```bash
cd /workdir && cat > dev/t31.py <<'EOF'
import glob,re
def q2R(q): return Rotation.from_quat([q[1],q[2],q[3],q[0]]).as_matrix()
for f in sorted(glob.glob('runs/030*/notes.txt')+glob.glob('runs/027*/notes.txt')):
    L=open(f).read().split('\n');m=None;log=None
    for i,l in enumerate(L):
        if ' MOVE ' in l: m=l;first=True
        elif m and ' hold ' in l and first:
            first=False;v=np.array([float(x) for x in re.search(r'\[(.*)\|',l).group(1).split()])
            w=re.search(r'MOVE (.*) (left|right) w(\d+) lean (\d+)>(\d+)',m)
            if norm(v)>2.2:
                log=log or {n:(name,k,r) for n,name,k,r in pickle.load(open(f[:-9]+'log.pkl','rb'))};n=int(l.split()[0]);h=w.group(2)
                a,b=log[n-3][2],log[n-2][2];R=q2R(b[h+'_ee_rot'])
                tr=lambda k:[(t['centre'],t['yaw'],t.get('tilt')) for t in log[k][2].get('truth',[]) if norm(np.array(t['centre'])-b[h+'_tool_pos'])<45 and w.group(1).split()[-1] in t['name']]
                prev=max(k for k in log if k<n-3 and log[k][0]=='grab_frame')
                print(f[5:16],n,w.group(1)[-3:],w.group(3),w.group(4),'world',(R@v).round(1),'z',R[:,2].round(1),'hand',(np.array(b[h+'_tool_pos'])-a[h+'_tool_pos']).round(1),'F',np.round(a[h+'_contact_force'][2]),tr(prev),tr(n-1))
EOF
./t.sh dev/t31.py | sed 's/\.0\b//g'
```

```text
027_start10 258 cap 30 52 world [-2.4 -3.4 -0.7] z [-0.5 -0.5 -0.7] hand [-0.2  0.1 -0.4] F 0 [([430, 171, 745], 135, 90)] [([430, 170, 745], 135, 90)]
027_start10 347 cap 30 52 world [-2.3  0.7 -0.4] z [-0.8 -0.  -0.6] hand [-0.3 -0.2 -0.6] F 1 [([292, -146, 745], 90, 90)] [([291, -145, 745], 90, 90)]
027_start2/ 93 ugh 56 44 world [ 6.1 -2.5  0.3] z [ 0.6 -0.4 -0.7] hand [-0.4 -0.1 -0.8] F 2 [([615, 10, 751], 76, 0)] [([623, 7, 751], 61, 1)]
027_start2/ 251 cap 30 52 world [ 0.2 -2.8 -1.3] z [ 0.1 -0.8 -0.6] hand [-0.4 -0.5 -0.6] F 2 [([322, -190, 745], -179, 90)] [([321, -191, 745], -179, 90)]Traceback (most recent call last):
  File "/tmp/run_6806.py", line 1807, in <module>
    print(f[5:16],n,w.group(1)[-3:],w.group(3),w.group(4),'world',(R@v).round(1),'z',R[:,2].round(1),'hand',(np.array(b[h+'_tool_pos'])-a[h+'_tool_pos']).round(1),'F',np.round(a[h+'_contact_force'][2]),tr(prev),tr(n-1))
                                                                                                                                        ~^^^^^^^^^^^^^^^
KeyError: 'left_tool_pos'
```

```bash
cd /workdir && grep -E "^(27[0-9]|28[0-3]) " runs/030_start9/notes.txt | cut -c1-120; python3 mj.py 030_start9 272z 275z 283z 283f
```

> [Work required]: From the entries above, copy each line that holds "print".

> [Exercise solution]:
                print(f[5:16],n,w.group(1)[-3:],w.group(3),w.group(4),'world',(R@v).round(1),'z',R[:,2].round(1),'hand',(np.array(b[h+'_tool_pos'])-a[h+'_tool_pos']).round(1),'F',np.round(a[h+'_contact_force'][2]),tr(prev),tr(n-1))
    print(f[5:16],n,w.group(1)[-3:],w.group(3),w.group(4),'world',(R@v).round(1),'z',R[:,2].round(1),'hand',(np.array(b[h+'_tool_pos'])-a[h+'_tool_pos']).round(1),'F',np.round(a[h+'_contact_force'][2]),tr(prev),tr(n-1))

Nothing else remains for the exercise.